It isn't that the reporter doesn't have the right to report on the rap sheet. She researched the incident and REPORTED what she Found. Her job isn't to be the PR representative for the people who were involved. She reported that there was ongoing trouble with the people involved. There is no breach of professional ethics in this report. It isn't even a matter of bad taste. There WAS previous behavior that had something to do with the accident.
Remember, the driver was already in trouble for a hit and run? So, while he wasn't convicted, it had been less than a month from that charge to this incident. How his life ended goes a long way to show how his actions and his fate were related. It was a long rap sheet. He died in a way that reflected things he had been doing wrong. It would be no less relevant if he had died being shot as an intruder. Because he has a history of breaking and entering too. The rap sheet doesn't tell you if he loved his mother or volunteered at the soup kitchen.
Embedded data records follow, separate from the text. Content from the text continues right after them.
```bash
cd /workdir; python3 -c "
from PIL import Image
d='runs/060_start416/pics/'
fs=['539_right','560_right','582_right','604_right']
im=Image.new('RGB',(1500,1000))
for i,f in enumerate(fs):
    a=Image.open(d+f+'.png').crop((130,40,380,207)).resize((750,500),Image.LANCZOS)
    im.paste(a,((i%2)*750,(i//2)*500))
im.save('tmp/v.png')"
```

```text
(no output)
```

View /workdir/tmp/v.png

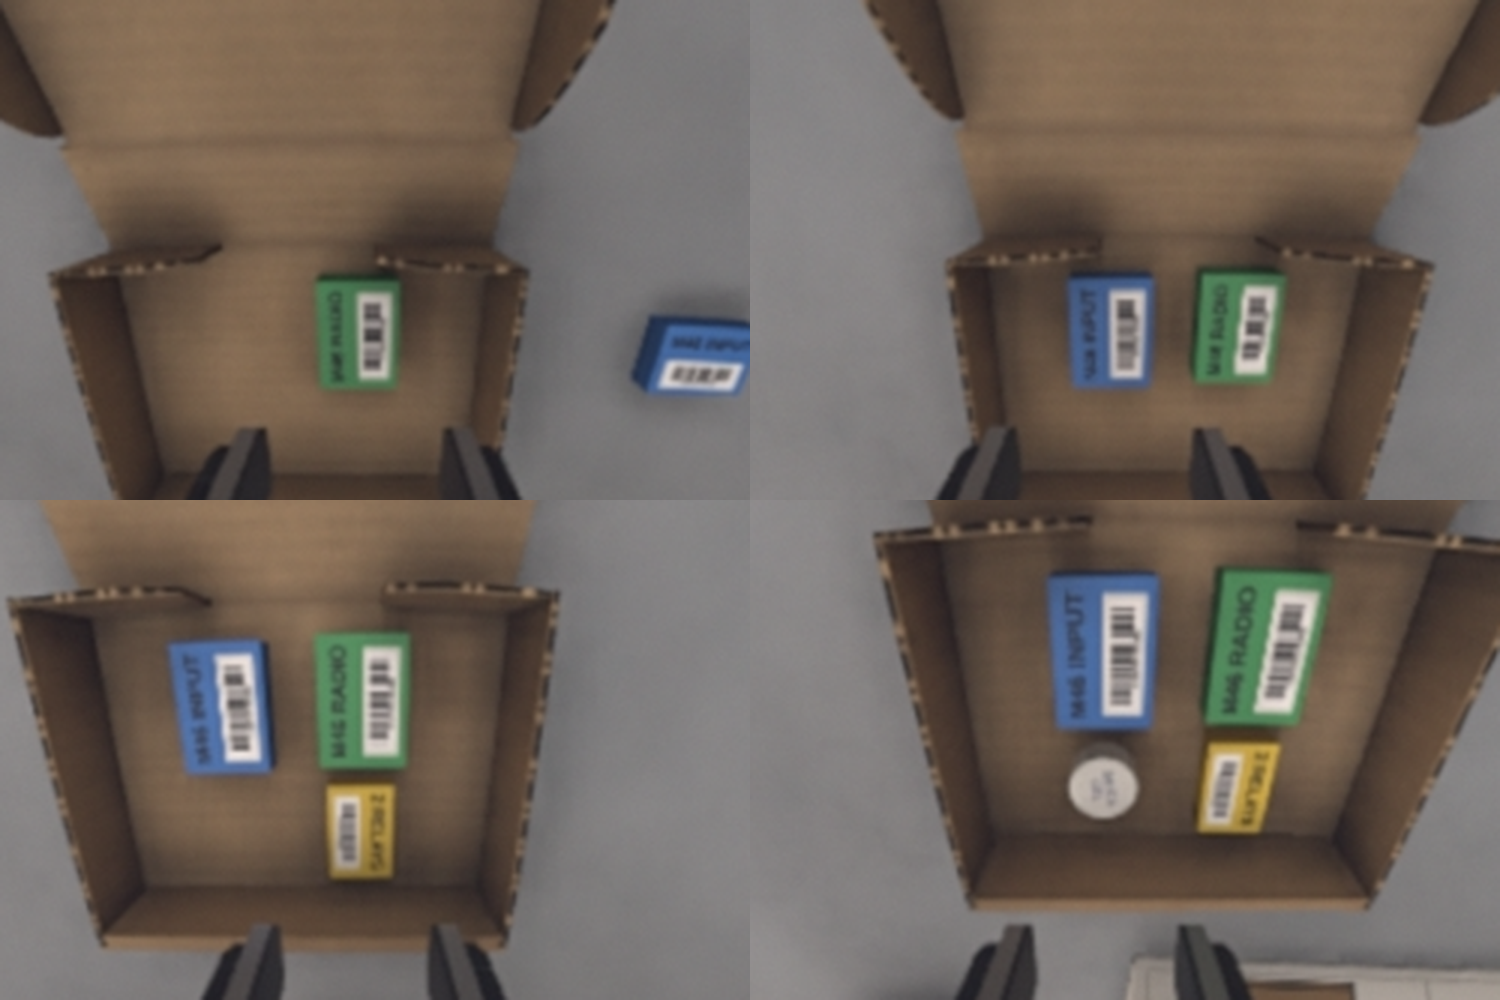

It tells you about some of what was wrong with him. It wasn't meant as his obituary. The reporter wasn't making it his obituary. It was a report on how he died and what may have lead up to it. Maybe he was an alter boy. That wouldn't seem relevant to the story.
It also was noteworthy that the other kids had been in similar trouble recently. It wasn't a mean set of lies. It was an unfortunate set of truths. Maybe, rather than wringing your hands and praying for sanctification, it might be time to look honestly at how messed up these people are/were. All the people involved hadn't learned from past mistakes. It could have just as easily involved you or your loved ones. Except you didn't make choices to behave as they did.